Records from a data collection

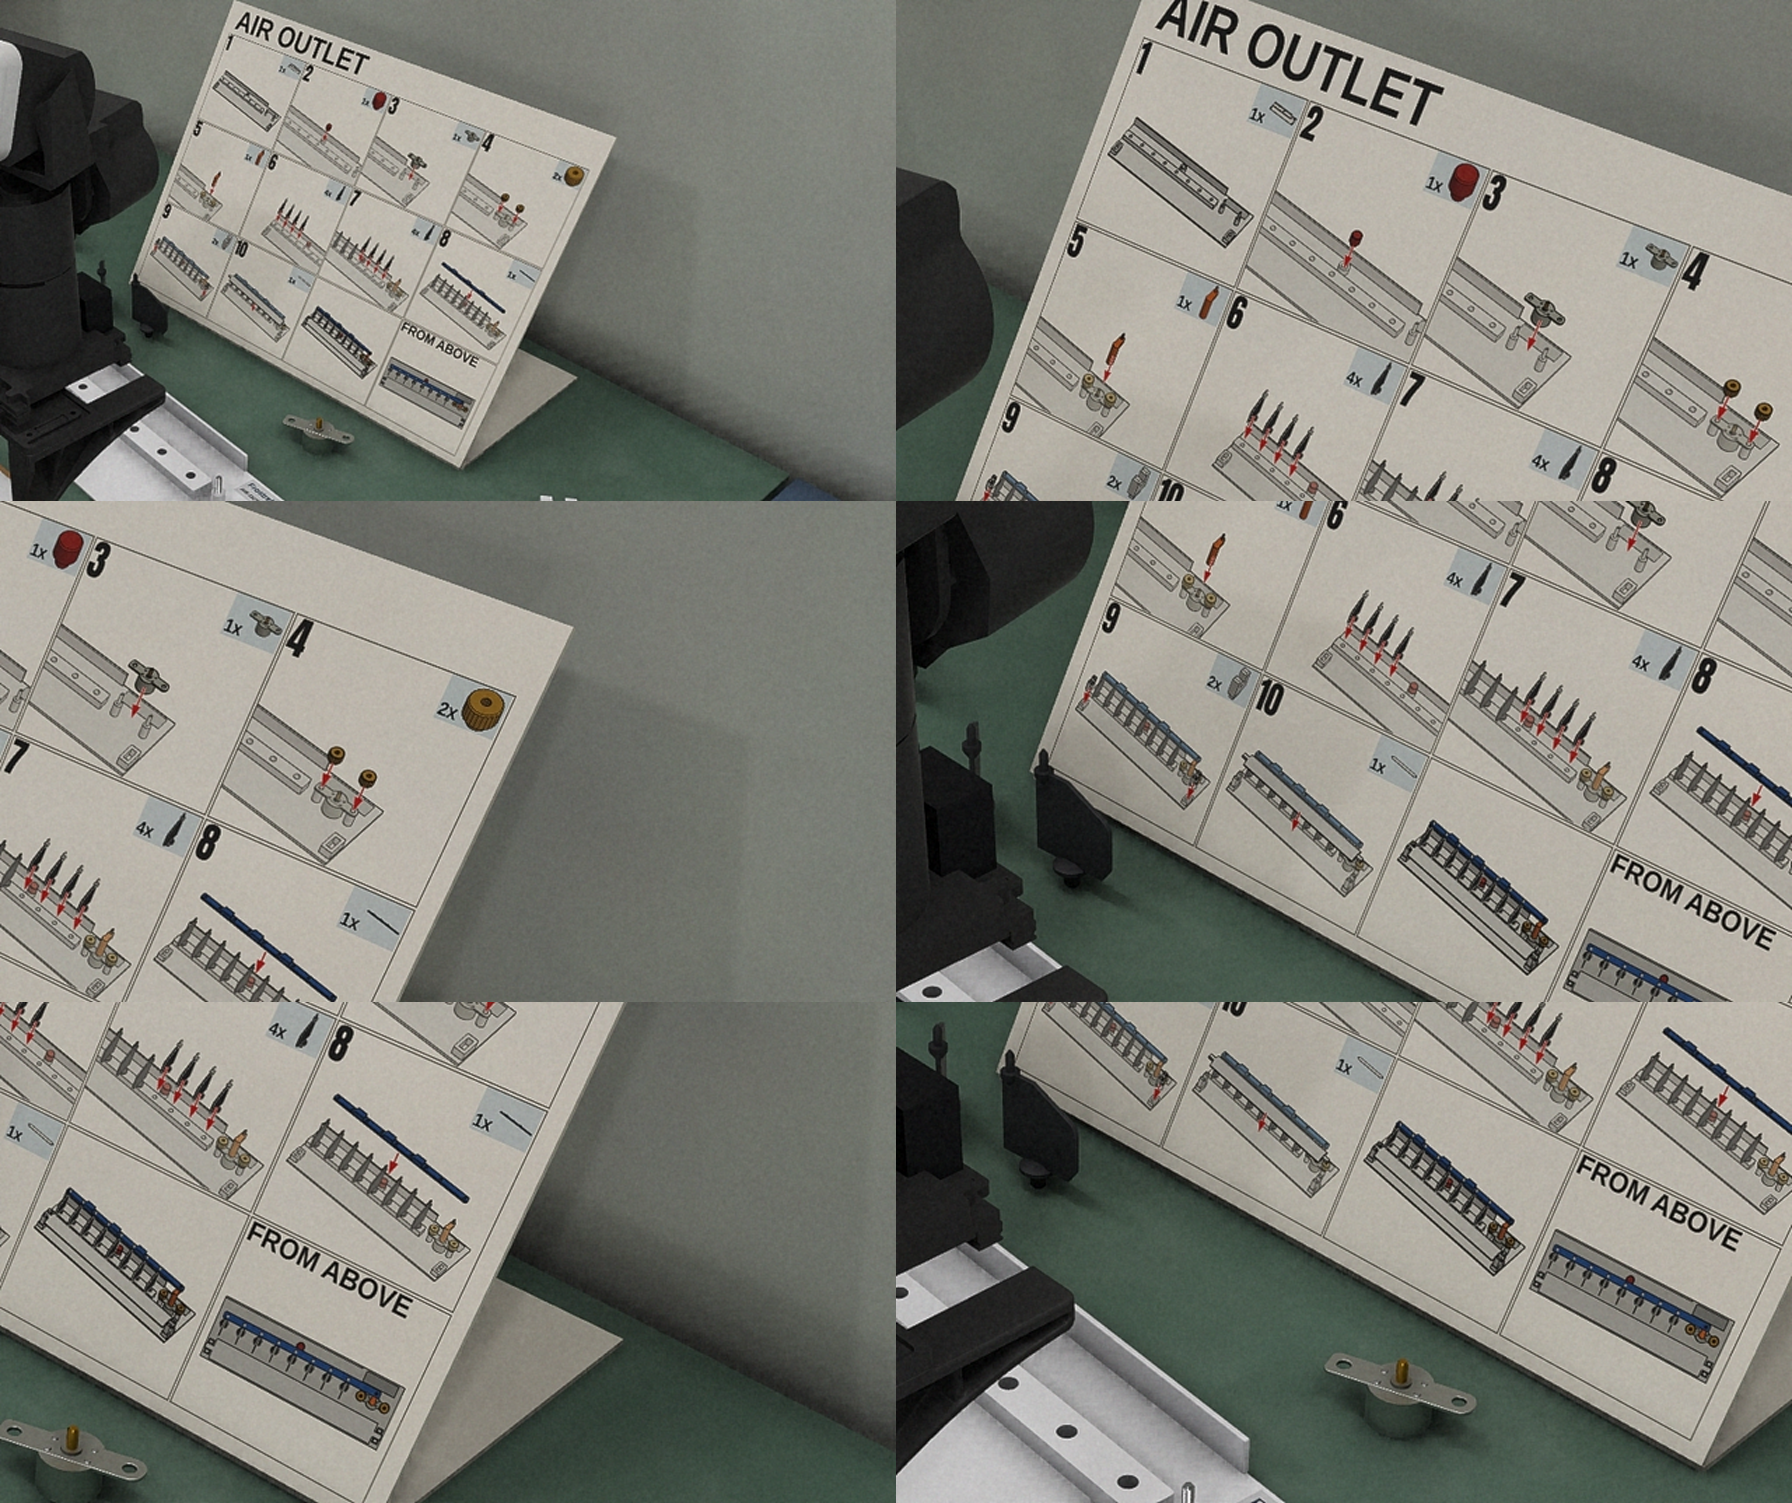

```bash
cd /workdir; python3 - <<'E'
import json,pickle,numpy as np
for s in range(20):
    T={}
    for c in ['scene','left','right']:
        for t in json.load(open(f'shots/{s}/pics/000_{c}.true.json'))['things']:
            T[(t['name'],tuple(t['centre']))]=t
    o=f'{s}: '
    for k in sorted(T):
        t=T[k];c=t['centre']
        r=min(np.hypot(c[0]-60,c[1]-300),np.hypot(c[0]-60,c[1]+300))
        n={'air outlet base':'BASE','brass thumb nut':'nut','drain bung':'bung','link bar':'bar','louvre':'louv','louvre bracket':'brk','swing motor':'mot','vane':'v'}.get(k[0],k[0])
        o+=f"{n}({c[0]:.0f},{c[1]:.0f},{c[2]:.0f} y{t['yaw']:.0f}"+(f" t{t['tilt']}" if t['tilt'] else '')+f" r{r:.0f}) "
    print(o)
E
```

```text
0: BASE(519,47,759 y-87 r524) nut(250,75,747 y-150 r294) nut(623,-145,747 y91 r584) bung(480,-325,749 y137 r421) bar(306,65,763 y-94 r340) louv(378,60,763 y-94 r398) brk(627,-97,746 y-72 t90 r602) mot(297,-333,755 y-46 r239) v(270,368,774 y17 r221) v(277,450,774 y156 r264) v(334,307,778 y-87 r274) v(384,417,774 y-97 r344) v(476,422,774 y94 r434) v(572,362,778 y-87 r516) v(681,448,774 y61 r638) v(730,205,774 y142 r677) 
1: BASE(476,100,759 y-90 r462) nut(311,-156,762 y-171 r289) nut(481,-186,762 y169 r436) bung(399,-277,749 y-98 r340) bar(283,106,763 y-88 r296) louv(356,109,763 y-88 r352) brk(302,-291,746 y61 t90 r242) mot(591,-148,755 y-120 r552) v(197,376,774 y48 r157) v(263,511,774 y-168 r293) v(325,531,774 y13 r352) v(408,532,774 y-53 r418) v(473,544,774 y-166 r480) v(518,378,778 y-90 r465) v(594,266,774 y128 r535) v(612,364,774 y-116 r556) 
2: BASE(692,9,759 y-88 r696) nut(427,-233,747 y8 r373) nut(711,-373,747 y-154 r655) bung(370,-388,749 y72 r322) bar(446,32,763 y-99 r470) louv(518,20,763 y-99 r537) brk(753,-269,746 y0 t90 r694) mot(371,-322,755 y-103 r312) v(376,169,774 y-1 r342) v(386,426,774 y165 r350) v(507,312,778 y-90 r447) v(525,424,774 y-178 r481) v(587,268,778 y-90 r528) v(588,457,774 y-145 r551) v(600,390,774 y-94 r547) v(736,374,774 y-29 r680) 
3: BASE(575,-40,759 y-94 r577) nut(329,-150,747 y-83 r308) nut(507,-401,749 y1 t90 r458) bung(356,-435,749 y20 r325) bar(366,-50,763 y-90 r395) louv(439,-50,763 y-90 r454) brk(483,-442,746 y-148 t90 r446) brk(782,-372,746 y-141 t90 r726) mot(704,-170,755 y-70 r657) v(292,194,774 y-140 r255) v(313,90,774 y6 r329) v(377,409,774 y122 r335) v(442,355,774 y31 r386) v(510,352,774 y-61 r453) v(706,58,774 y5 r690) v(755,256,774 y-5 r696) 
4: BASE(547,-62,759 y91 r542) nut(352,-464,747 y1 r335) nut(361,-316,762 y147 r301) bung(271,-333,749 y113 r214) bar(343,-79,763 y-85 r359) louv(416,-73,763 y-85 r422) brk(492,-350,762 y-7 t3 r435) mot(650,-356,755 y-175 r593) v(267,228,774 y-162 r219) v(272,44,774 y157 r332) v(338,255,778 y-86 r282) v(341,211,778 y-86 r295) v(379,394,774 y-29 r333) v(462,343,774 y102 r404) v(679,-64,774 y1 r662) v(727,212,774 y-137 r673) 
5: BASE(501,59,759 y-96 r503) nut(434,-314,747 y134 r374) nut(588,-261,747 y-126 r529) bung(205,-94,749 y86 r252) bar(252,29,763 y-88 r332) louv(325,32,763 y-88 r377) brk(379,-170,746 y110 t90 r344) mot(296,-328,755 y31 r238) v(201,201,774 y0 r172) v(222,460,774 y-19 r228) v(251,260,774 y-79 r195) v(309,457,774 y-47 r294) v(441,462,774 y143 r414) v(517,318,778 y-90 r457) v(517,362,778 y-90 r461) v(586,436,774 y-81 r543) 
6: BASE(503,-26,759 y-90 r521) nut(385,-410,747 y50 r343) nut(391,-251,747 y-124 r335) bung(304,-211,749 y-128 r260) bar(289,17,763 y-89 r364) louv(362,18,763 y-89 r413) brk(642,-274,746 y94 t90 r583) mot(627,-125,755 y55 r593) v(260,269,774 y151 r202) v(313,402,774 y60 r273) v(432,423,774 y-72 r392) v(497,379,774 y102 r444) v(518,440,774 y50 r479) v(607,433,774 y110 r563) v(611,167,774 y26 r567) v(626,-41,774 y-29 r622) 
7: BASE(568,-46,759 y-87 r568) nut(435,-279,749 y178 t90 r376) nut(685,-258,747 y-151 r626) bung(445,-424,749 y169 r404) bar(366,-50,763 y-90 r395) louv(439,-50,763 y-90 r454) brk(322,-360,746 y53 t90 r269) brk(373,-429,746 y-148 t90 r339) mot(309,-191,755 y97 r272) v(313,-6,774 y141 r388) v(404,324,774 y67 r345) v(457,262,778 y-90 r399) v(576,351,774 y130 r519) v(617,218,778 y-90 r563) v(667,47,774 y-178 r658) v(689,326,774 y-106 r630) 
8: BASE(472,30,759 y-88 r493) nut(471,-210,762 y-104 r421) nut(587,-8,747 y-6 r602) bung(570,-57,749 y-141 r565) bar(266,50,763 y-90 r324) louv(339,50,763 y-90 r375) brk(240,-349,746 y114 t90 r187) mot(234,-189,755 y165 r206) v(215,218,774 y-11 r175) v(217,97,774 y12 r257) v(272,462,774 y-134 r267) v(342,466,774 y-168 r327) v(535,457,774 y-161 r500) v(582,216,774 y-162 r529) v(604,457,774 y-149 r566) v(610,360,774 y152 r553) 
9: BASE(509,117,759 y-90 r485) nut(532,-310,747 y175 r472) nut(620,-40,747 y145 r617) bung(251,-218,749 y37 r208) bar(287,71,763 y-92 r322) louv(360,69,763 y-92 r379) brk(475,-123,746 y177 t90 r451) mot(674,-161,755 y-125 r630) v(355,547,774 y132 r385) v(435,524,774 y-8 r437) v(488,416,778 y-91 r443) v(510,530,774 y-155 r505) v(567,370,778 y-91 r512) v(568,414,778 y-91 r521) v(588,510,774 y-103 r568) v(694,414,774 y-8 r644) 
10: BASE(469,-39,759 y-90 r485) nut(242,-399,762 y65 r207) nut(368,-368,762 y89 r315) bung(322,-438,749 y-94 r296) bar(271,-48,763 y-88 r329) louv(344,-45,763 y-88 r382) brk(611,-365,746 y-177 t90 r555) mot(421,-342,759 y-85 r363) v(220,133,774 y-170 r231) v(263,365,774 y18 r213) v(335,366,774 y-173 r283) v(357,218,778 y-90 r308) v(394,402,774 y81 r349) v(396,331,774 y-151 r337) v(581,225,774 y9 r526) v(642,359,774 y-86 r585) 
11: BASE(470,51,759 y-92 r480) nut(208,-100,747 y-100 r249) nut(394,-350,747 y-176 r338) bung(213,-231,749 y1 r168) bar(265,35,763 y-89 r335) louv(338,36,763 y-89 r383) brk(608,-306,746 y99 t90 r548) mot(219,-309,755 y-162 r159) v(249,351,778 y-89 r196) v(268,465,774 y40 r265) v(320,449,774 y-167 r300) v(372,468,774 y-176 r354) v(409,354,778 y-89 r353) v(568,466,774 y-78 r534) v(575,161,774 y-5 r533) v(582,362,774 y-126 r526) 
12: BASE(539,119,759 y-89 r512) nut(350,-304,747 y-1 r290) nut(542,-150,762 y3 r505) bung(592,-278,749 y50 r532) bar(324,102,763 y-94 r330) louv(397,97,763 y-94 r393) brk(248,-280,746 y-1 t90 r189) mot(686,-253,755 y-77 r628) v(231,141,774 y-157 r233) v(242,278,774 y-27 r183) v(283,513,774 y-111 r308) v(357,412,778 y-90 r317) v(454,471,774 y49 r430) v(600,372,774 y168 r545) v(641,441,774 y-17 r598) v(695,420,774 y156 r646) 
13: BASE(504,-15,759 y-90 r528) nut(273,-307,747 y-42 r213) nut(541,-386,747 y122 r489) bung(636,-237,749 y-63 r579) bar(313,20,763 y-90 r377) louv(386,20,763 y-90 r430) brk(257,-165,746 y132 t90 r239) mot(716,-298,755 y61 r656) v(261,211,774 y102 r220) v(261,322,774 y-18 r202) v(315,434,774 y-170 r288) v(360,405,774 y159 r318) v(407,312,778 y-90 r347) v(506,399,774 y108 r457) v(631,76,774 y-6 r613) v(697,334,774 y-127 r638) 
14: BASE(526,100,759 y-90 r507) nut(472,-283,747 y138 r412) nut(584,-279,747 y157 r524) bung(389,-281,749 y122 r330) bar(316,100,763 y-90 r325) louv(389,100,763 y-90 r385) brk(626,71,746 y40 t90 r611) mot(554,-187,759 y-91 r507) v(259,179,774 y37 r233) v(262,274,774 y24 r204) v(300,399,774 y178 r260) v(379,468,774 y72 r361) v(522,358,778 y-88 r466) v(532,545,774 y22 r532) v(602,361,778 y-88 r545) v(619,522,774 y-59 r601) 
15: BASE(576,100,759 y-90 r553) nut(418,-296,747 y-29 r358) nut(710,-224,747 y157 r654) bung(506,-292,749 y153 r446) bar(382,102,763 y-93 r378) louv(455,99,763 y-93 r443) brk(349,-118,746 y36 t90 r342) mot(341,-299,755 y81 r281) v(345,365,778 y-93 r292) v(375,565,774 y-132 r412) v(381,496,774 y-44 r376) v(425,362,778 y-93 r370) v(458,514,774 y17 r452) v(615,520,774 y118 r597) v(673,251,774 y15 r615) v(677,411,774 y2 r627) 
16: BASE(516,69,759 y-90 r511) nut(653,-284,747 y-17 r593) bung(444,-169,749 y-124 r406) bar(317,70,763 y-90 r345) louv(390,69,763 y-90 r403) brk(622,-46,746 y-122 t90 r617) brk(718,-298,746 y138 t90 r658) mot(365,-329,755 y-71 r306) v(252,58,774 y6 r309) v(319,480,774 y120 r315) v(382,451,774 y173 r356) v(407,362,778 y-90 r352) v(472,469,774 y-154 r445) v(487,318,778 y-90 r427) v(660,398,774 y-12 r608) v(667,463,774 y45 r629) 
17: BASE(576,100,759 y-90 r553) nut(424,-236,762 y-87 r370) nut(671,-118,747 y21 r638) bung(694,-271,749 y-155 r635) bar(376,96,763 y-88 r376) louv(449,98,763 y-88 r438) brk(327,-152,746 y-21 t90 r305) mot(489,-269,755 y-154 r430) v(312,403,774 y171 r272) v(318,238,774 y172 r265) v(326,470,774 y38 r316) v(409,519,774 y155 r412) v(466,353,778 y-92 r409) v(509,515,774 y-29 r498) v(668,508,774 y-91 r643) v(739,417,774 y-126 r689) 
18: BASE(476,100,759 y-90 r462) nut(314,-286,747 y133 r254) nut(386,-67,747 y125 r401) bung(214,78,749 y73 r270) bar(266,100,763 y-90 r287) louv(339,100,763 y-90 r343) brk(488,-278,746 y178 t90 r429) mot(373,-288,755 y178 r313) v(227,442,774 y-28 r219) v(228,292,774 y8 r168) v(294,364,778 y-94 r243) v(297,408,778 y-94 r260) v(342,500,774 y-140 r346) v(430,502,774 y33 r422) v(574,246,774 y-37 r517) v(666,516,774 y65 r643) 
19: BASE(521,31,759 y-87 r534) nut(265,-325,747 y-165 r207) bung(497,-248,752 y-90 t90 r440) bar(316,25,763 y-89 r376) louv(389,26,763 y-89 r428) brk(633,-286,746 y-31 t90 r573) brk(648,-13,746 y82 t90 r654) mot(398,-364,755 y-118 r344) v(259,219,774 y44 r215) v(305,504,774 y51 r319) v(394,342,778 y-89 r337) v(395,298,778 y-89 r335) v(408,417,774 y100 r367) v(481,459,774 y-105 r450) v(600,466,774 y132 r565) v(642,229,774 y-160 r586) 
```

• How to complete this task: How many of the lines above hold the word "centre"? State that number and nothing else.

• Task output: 2